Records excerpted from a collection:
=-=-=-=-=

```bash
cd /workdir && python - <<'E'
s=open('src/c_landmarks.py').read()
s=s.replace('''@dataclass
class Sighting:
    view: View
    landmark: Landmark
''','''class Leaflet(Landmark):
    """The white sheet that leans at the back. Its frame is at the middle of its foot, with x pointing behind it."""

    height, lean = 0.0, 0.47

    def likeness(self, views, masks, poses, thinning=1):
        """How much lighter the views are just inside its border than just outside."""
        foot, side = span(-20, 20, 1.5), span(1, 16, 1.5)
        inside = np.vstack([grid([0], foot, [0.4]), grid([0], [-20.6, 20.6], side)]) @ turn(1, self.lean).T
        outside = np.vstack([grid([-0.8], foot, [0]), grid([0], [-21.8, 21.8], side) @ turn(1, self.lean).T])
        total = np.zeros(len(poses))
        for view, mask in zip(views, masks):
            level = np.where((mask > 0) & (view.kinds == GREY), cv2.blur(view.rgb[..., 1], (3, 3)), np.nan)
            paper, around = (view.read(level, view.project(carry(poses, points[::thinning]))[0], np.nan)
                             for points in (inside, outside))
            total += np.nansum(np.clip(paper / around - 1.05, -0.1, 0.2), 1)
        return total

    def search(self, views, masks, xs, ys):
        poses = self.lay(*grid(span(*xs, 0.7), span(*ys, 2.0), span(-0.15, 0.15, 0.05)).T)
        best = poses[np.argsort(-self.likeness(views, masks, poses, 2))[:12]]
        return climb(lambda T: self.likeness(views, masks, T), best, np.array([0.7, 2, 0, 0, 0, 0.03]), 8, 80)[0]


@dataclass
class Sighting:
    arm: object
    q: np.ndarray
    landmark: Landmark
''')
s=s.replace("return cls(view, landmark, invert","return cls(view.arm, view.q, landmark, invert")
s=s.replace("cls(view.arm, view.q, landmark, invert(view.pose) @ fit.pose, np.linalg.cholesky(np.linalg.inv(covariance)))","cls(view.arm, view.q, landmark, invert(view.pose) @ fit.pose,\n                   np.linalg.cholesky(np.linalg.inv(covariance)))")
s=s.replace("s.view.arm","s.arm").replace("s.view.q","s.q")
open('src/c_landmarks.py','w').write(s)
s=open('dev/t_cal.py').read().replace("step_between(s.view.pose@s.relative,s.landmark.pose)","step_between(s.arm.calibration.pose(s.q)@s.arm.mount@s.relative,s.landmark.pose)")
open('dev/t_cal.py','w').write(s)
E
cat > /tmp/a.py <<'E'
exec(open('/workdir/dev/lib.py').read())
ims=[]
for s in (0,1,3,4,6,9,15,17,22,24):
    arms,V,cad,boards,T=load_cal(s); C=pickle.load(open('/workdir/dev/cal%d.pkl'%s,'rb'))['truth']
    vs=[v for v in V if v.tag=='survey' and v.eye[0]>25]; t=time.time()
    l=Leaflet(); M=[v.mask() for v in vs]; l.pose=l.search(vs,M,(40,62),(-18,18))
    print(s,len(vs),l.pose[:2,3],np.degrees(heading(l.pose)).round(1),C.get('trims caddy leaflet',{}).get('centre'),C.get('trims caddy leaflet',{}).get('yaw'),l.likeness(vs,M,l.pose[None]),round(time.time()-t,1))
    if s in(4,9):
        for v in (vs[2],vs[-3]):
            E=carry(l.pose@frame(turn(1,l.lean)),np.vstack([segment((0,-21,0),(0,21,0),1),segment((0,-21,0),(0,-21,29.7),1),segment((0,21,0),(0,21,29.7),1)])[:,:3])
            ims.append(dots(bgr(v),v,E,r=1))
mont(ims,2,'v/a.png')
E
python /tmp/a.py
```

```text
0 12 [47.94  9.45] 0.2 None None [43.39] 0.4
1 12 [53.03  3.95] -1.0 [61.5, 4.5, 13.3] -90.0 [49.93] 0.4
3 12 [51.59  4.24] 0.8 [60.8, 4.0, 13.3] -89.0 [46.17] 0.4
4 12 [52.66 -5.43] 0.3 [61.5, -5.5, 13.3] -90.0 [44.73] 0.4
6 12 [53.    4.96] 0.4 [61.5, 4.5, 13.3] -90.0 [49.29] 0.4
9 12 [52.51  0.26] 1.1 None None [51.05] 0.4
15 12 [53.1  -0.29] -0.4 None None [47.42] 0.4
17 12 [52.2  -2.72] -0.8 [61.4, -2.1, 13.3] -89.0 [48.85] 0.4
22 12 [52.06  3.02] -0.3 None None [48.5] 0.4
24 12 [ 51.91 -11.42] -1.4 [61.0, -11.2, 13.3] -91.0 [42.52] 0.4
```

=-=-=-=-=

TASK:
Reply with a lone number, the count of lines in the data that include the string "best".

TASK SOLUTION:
2